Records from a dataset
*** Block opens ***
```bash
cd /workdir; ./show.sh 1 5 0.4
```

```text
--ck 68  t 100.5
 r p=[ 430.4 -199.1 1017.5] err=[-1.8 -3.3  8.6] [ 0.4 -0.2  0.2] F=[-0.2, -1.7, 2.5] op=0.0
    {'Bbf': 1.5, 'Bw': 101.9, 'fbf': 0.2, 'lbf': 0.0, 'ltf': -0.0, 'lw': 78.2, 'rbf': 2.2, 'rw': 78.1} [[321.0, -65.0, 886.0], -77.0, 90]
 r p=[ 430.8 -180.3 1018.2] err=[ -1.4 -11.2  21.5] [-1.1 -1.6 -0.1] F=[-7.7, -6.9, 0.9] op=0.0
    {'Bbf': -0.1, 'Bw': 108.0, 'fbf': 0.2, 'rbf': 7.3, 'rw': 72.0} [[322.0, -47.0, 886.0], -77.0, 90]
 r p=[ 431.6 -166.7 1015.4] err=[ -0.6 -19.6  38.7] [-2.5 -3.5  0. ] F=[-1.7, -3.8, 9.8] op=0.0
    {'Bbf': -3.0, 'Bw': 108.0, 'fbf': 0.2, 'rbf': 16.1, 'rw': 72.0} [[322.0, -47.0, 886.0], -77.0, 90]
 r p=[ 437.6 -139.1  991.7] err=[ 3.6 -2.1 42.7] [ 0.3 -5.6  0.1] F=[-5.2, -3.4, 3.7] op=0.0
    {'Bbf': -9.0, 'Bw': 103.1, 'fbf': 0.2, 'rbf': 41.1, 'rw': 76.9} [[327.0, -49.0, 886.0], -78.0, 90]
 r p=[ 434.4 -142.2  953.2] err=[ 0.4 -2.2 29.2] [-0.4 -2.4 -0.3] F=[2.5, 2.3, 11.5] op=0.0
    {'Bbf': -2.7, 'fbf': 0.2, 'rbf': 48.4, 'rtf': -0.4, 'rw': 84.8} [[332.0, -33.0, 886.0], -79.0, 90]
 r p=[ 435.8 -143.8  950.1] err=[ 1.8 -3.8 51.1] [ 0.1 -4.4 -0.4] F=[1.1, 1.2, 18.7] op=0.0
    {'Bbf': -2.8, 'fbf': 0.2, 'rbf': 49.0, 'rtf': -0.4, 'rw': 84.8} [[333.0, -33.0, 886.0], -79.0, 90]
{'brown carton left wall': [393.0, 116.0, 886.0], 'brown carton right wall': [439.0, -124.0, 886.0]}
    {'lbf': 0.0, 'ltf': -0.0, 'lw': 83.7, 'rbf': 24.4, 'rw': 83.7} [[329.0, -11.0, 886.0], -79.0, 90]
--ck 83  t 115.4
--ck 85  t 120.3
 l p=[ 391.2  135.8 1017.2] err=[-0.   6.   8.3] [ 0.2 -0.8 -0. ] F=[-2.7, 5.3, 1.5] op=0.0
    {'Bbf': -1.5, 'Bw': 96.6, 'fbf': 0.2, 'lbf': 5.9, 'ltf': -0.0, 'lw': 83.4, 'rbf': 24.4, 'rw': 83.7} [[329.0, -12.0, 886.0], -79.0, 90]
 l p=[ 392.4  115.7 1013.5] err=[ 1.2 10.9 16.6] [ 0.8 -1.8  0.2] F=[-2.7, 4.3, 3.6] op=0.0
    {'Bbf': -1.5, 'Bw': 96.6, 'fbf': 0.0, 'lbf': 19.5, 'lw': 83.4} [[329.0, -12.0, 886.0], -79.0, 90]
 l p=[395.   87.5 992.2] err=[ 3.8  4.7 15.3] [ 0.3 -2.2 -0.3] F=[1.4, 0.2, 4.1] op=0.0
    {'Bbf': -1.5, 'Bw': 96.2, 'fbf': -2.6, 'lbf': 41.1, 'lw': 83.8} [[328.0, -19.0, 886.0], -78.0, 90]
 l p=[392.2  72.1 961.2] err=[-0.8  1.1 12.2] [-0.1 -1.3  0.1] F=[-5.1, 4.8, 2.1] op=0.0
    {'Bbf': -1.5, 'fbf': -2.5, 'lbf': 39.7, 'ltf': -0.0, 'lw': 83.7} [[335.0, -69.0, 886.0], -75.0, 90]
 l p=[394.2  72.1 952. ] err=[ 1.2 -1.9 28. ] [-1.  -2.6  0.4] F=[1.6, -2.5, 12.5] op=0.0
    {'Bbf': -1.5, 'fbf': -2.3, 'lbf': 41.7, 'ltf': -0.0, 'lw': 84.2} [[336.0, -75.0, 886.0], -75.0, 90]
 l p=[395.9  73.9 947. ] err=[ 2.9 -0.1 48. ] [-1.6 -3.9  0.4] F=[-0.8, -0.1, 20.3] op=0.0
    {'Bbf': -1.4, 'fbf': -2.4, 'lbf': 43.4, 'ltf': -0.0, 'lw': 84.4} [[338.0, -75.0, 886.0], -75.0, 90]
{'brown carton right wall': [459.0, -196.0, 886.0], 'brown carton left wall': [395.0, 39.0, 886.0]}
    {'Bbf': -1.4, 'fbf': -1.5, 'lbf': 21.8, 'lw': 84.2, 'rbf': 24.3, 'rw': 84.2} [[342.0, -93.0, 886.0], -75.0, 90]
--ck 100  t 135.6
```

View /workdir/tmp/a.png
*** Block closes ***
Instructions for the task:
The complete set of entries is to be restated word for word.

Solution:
```bash
cd /workdir; ./show.sh 1 5 0.4
```

```text
--ck 68  t 100.5
 r p=[ 430.4 -199.1 1017.5] err=[-1.8 -3.3  8.6] [ 0.4 -0.2  0.2] F=[-0.2, -1.7, 2.5] op=0.0
    {'Bbf': 1.5, 'Bw': 101.9, 'fbf': 0.2, 'lbf': 0.0, 'ltf': -0.0, 'lw': 78.2, 'rbf': 2.2, 'rw': 78.1} [[321.0, -65.0, 886.0], -77.0, 90]
 r p=[ 430.8 -180.3 1018.2] err=[ -1.4 -11.2  21.5] [-1.1 -1.6 -0.1] F=[-7.7, -6.9, 0.9] op=0.0
    {'Bbf': -0.1, 'Bw': 108.0, 'fbf': 0.2, 'rbf': 7.3, 'rw': 72.0} [[322.0, -47.0, 886.0], -77.0, 90]
 r p=[ 431.6 -166.7 1015.4] err=[ -0.6 -19.6  38.7] [-2.5 -3.5  0. ] F=[-1.7, -3.8, 9.8] op=0.0
    {'Bbf': -3.0, 'Bw': 108.0, 'fbf': 0.2, 'rbf': 16.1, 'rw': 72.0} [[322.0, -47.0, 886.0], -77.0, 90]
 r p=[ 437.6 -139.1  991.7] err=[ 3.6 -2.1 42.7] [ 0.3 -5.6  0.1] F=[-5.2, -3.4, 3.7] op=0.0
    {'Bbf': -9.0, 'Bw': 103.1, 'fbf': 0.2, 'rbf': 41.1, 'rw': 76.9} [[327.0, -49.0, 886.0], -78.0, 90]
 r p=[ 434.4 -142.2  953.2] err=[ 0.4 -2.2 29.2] [-0.4 -2.4 -0.3] F=[2.5, 2.3, 11.5] op=0.0
    {'Bbf': -2.7, 'fbf': 0.2, 'rbf': 48.4, 'rtf': -0.4, 'rw': 84.8} [[332.0, -33.0, 886.0], -79.0, 90]
 r p=[ 435.8 -143.8  950.1] err=[ 1.8 -3.8 51.1] [ 0.1 -4.4 -0.4] F=[1.1, 1.2, 18.7] op=0.0
    {'Bbf': -2.8, 'fbf': 0.2, 'rbf': 49.0, 'rtf': -0.4, 'rw': 84.8} [[333.0, -33.0, 886.0], -79.0, 90]
{'brown carton left wall': [393.0, 116.0, 886.0], 'brown carton right wall': [439.0, -124.0, 886.0]}
    {'lbf': 0.0, 'ltf': -0.0, 'lw': 83.7, 'rbf': 24.4, 'rw': 83.7} [[329.0, -11.0, 886.0], -79.0, 90]
--ck 83  t 115.4
--ck 85  t 120.3
 l p=[ 391.2  135.8 1017.2] err=[-0.   6.   8.3] [ 0.2 -0.8 -0. ] F=[-2.7, 5.3, 1.5] op=0.0
    {'Bbf': -1.5, 'Bw': 96.6, 'fbf': 0.2, 'lbf': 5.9, 'ltf': -0.0, 'lw': 83.4, 'rbf': 24.4, 'rw': 83.7} [[329.0, -12.0, 886.0], -79.0, 90]
 l p=[ 392.4  115.7 1013.5] err=[ 1.2 10.9 16.6] [ 0.8 -1.8  0.2] F=[-2.7, 4.3, 3.6] op=0.0
    {'Bbf': -1.5, 'Bw': 96.6, 'fbf': 0.0, 'lbf': 19.5, 'lw': 83.4} [[329.0, -12.0, 886.0], -79.0, 90]
 l p=[395.   87.5 992.2] err=[ 3.8  4.7 15.3] [ 0.3 -2.2 -0.3] F=[1.4, 0.2, 4.1] op=0.0
    {'Bbf': -1.5, 'Bw': 96.2, 'fbf': -2.6, 'lbf': 41.1, 'lw': 83.8} [[328.0, -19.0, 886.0], -78.0, 90]
 l p=[392.2  72.1 961.2] err=[-0.8  1.1 12.2] [-0.1 -1.3  0.1] F=[-5.1, 4.8, 2.1] op=0.0
    {'Bbf': -1.5, 'fbf': -2.5, 'lbf': 39.7, 'ltf': -0.0, 'lw': 83.7} [[335.0, -69.0, 886.0], -75.0, 90]
 l p=[394.2  72.1 952. ] err=[ 1.2 -1.9 28. ] [-1.  -2.6  0.4] F=[1.6, -2.5, 12.5] op=0.0
    {'Bbf': -1.5, 'fbf': -2.3, 'lbf': 41.7, 'ltf': -0.0, 'lw': 84.2} [[336.0, -75.0, 886.0], -75.0, 90]
 l p=[395.9  73.9 947. ] err=[ 2.9 -0.1 48. ] [-1.6 -3.9  0.4] F=[-0.8, -0.1, 20.3] op=0.0
    {'Bbf': -1.4, 'fbf': -2.4, 'lbf': 43.4, 'ltf': -0.0, 'lw': 84.4} [[338.0, -75.0, 886.0], -75.0, 90]
{'brown carton right wall': [459.0, -196.0, 886.0], 'brown carton left wall': [395.0, 39.0, 886.0]}
    {'Bbf': -1.4, 'fbf': -1.5, 'lbf': 21.8, 'lw': 84.2, 'rbf': 24.3, 'rw': 84.2} [[342.0, -93.0, 886.0], -75.0, 90]
--ck 100  t 135.6
```

View /workdir/tmp/a.png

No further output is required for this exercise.